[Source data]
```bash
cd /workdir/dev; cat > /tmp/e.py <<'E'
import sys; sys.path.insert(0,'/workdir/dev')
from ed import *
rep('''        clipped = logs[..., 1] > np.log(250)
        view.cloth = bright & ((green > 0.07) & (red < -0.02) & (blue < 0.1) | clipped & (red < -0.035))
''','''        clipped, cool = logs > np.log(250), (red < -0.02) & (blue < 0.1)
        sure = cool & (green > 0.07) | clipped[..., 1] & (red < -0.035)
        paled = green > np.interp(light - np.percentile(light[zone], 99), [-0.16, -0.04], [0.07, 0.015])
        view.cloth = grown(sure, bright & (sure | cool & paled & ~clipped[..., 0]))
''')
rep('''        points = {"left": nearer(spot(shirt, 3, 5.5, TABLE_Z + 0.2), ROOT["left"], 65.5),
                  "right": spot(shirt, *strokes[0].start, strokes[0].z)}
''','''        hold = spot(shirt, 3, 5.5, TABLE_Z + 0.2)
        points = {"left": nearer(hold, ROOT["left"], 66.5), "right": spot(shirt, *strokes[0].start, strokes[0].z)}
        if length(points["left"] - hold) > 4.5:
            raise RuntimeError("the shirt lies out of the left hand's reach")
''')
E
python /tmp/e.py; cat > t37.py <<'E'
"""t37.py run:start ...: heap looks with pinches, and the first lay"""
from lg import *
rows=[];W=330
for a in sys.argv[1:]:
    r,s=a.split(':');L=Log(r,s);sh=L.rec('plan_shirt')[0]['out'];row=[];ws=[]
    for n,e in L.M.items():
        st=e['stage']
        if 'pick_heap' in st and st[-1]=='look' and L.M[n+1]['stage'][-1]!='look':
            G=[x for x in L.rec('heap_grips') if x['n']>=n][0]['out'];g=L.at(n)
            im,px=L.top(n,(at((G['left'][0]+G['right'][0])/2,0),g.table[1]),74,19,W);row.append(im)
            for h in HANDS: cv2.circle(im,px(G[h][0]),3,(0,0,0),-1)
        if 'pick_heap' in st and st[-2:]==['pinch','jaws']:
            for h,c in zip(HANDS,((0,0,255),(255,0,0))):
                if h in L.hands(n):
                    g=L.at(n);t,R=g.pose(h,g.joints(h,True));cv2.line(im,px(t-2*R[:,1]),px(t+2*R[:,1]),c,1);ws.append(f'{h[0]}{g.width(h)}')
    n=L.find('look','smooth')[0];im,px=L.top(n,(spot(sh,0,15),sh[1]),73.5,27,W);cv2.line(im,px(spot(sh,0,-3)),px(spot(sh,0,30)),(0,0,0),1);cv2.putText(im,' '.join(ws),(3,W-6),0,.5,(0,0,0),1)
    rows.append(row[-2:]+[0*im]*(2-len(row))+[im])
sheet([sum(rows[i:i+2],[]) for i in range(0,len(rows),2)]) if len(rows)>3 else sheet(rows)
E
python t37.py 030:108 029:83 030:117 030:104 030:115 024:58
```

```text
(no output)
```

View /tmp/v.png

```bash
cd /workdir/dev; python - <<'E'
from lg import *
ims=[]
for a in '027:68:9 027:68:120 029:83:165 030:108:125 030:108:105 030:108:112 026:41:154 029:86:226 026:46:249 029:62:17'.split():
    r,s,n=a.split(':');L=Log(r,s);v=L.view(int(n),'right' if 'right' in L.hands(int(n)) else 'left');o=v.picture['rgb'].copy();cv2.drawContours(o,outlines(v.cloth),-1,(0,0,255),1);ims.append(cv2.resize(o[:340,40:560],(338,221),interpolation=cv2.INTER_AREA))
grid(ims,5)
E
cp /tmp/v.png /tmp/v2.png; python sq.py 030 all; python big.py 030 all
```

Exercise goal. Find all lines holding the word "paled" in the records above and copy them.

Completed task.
        paled = green > np.interp(light - np.percentile(light[zone], 99), [-0.16, -0.04], [0.07, 0.015])
        view.cloth = grown(sure, bright & (sure | cool & paled & ~clipped[..., 0]))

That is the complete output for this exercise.